La luz llega a su máxima intensidad. La ventana se ha abierto de par en par. El último nombre dado a Jesús es la consecuencia final de todos los anteriores. Cristo ha venido para traer paz. El Evangelio son buenas noticias. El mensaje de la Navidad resume perfectamente estas noticias: «Os doy nuevas de gran gozo... que os ha nacido hoy un Salvador que es Cristo el Señor» (Lc. 2:10-11). Es un príncipe -aunque nació en humillación- y ha venido para traer paz.

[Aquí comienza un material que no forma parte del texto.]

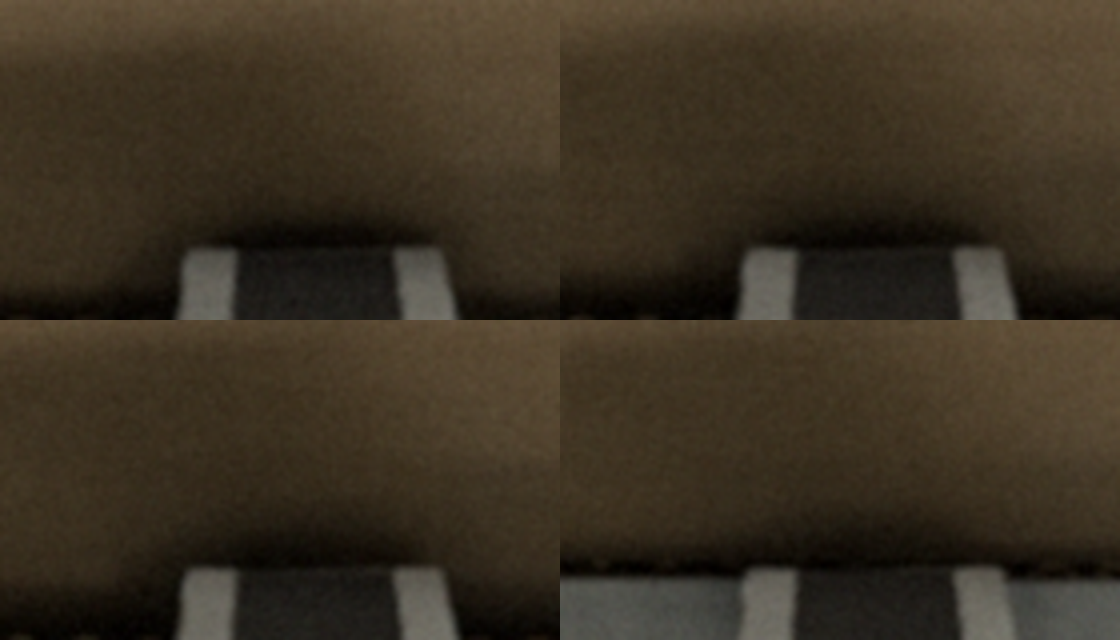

Es una paz en tres niveles. Ante todo, paz con Dios: «salvará a su pueblo de sus pecados» (Mt. 1:21) porque su tarea central como Salvador es reconciliar al hombre con Dios. También paz entre los hombres. En un mundo sangrante, con una violencia sin límites, Jesús es el único que puede derribar los muros llenos de alambradas que separan familias, pueblos, razas, porque él es fuente de perdón y reconciliación. Y, por último, paz interior, con uno mismo, porque él prometió «mi paz os dejo, la paz os doy». La paz y la pacificación son inherentes a la persona de Cristo y, por tanto, privilegio y responsabilidad de sus seguidores el vivirla y proclamarla.

Este Jesús es el mejor regalo de Navidad. Es el regalo que Dios mismo nos dio y el que nosotros podemos compartir con otros. Que viva y que vibre en nuestro corazón el Admirable, Consejero, Dios fuerte, Padre eterno y Príncipe de paz.